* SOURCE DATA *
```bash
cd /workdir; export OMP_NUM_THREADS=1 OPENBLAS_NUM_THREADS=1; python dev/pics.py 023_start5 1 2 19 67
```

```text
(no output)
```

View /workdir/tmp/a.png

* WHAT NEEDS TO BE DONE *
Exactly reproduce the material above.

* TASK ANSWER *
```bash
cd /workdir; export OMP_NUM_THREADS=1 OPENBLAS_NUM_THREADS=1; python dev/pics.py 023_start5 1 2 19 67
```

```text
(no output)
```

View /workdir/tmp/a.png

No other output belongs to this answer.